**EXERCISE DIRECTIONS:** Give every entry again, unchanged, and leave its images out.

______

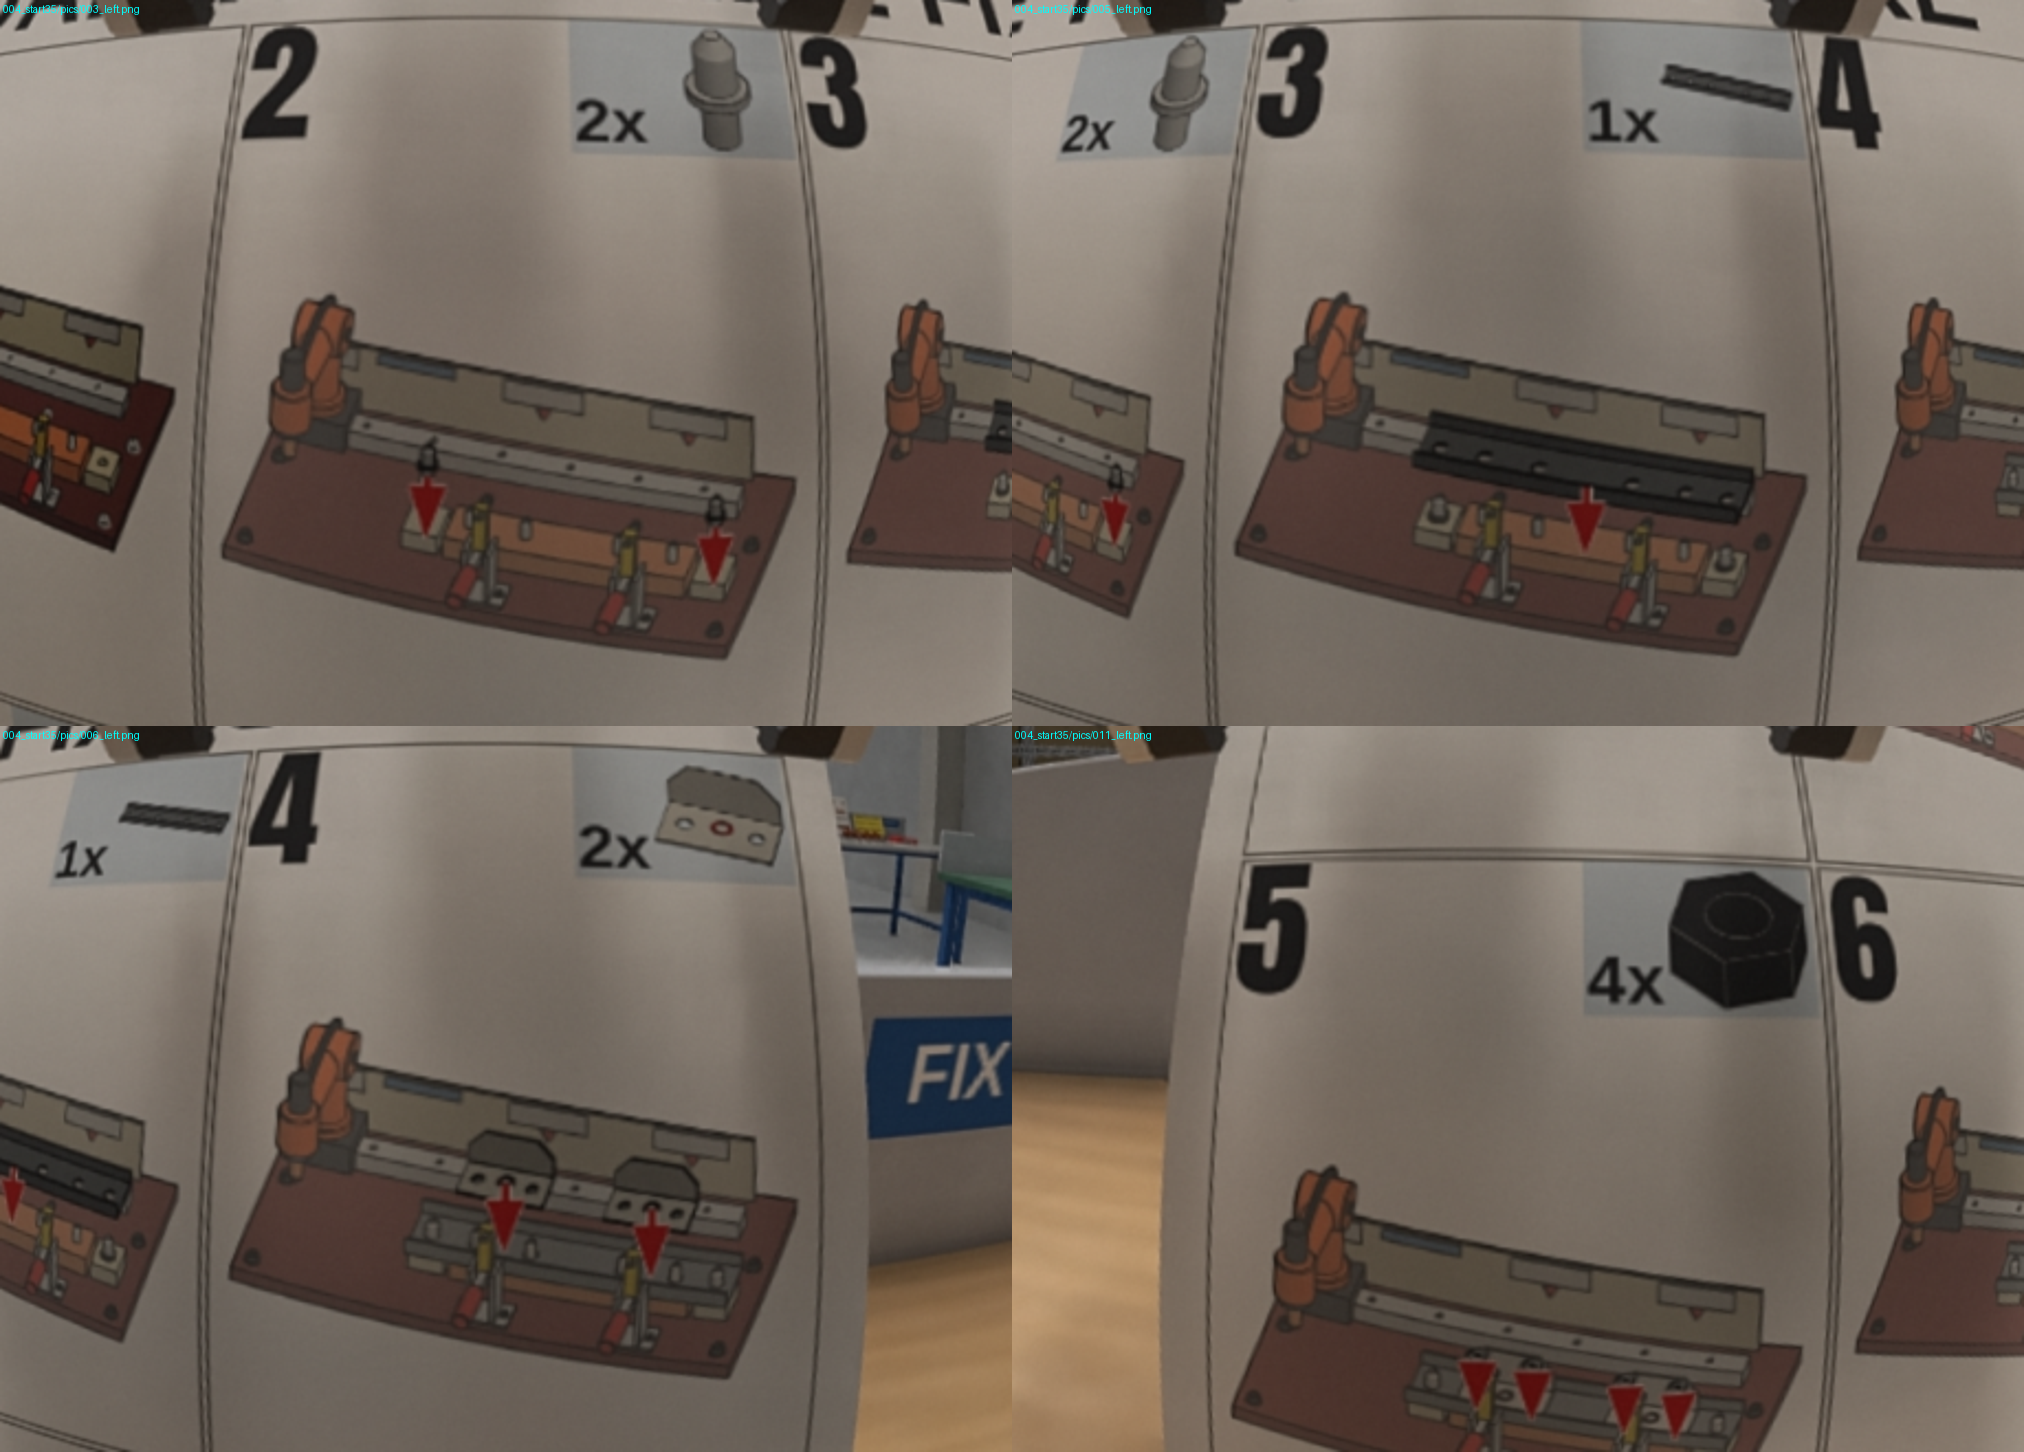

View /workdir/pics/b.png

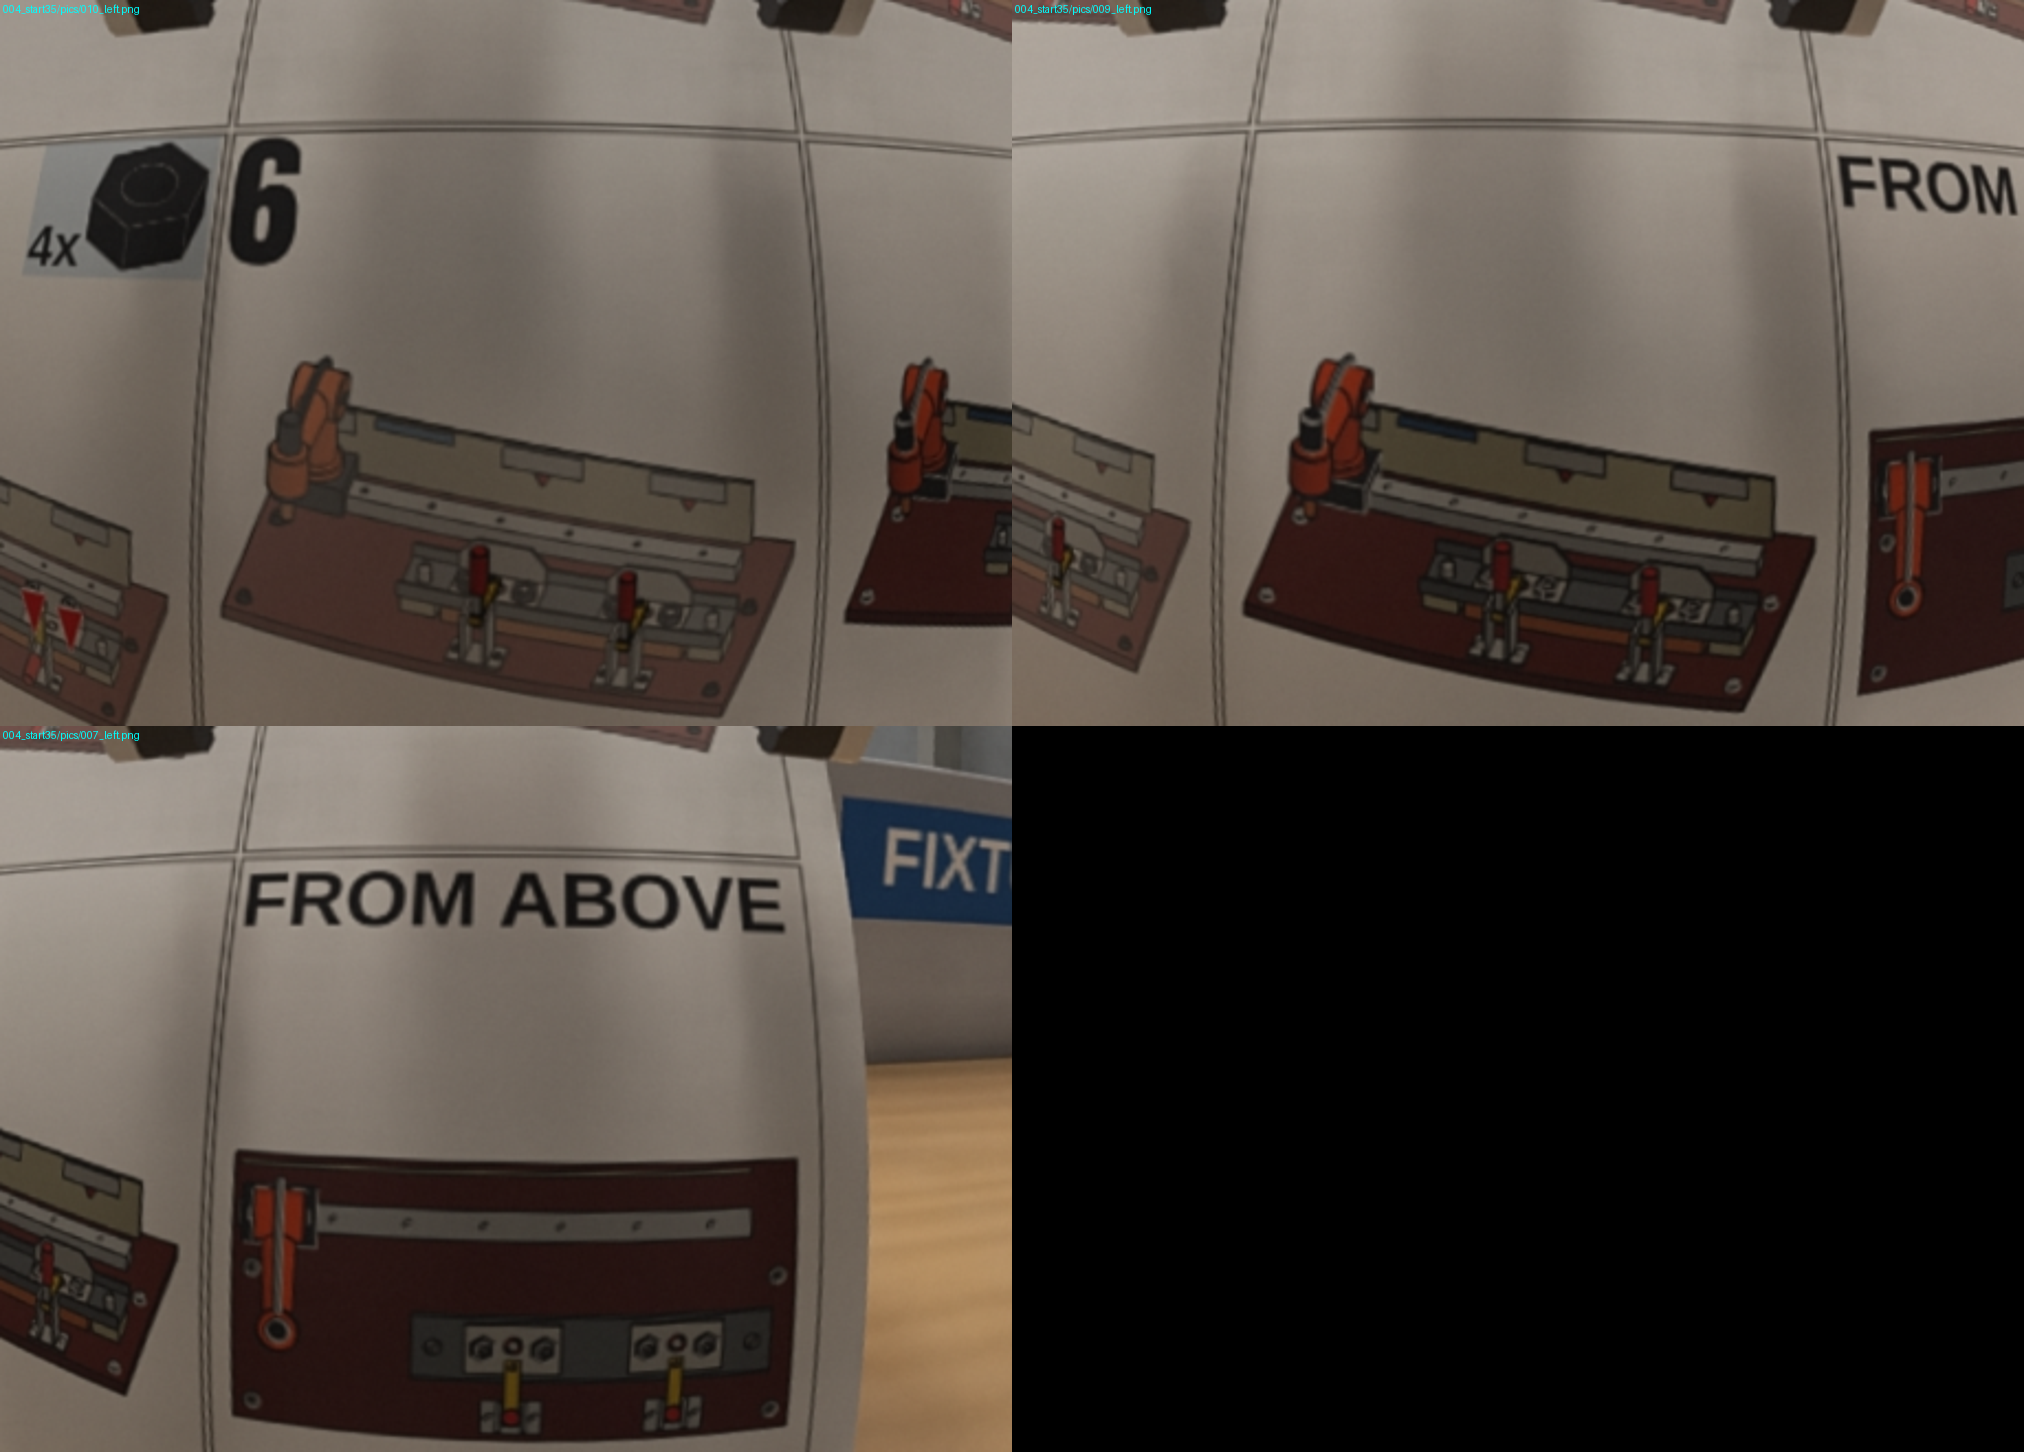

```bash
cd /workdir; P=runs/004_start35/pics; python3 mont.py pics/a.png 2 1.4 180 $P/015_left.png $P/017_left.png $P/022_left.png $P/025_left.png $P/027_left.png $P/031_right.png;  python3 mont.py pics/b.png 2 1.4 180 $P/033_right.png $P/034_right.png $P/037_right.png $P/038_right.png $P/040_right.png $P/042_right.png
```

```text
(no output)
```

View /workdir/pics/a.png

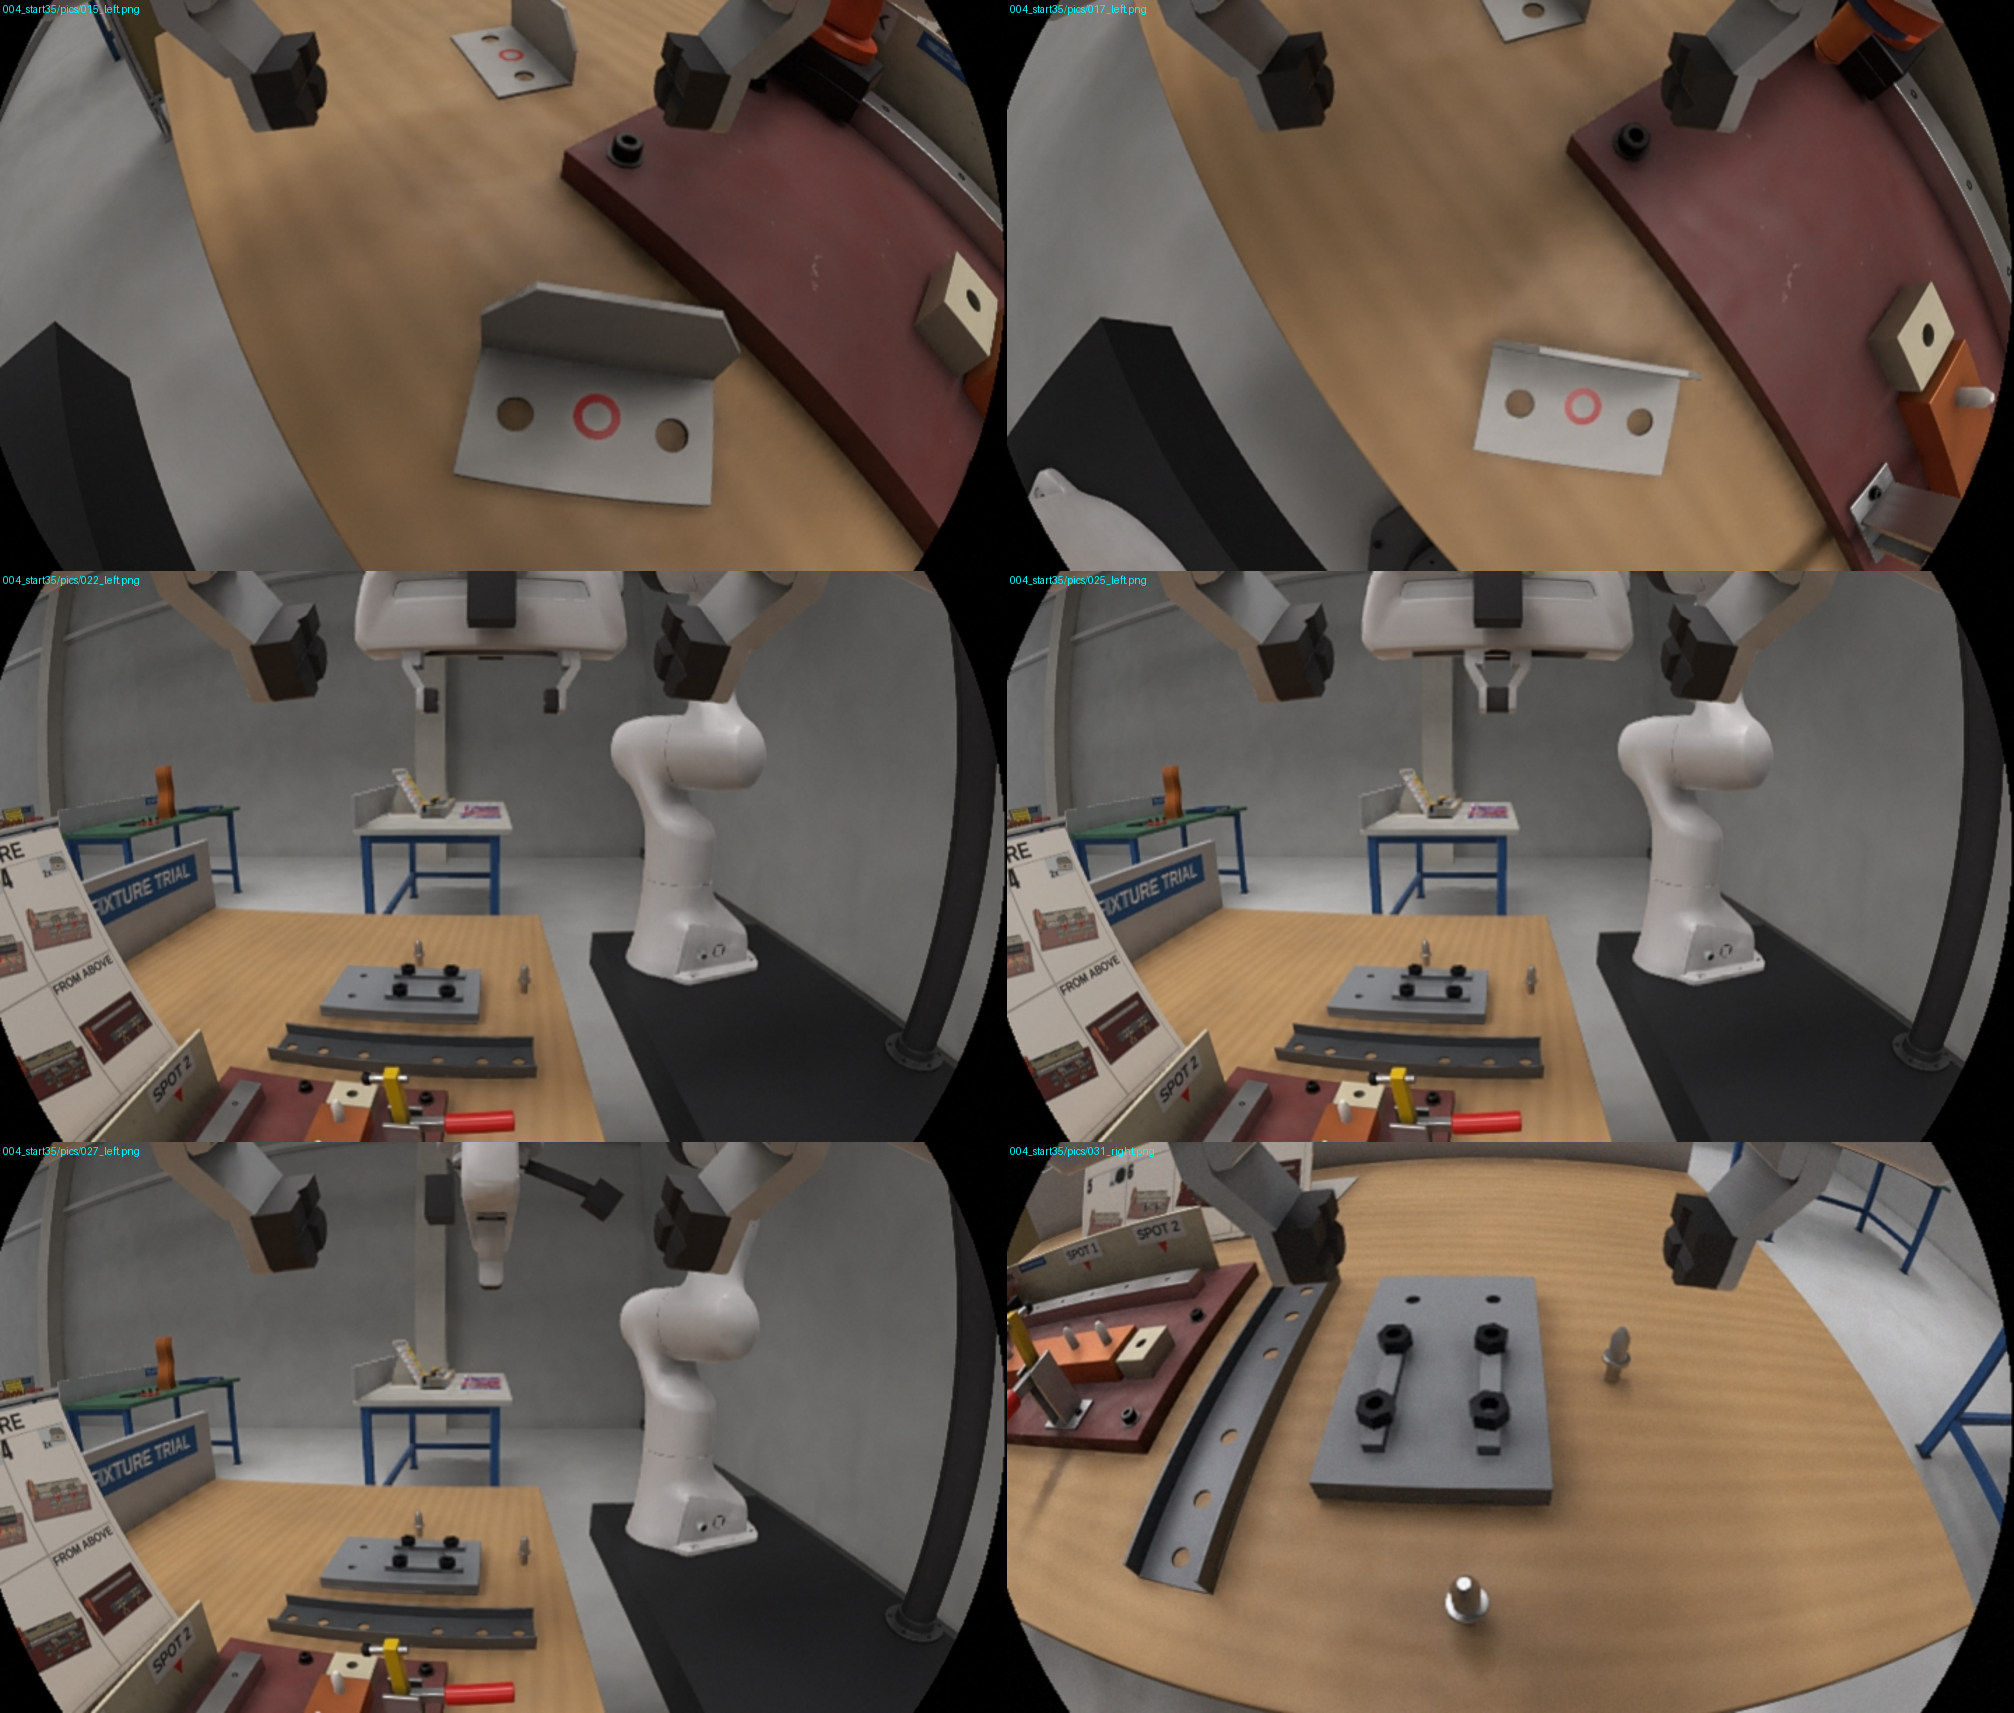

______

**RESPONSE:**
View /workdir/pics/b.png


```bash
cd /workdir; P=runs/004_start35/pics; python3 mont.py pics/a.png 2 1.4 180 $P/015_left.png $P/017_left.png $P/022_left.png $P/025_left.png $P/027_left.png $P/031_right.png;  python3 mont.py pics/b.png 2 1.4 180 $P/033_right.png $P/034_right.png $P/037_right.png $P/038_right.png $P/040_right.png $P/042_right.png
```

```text
(no output)
```

View /workdir/pics/a.png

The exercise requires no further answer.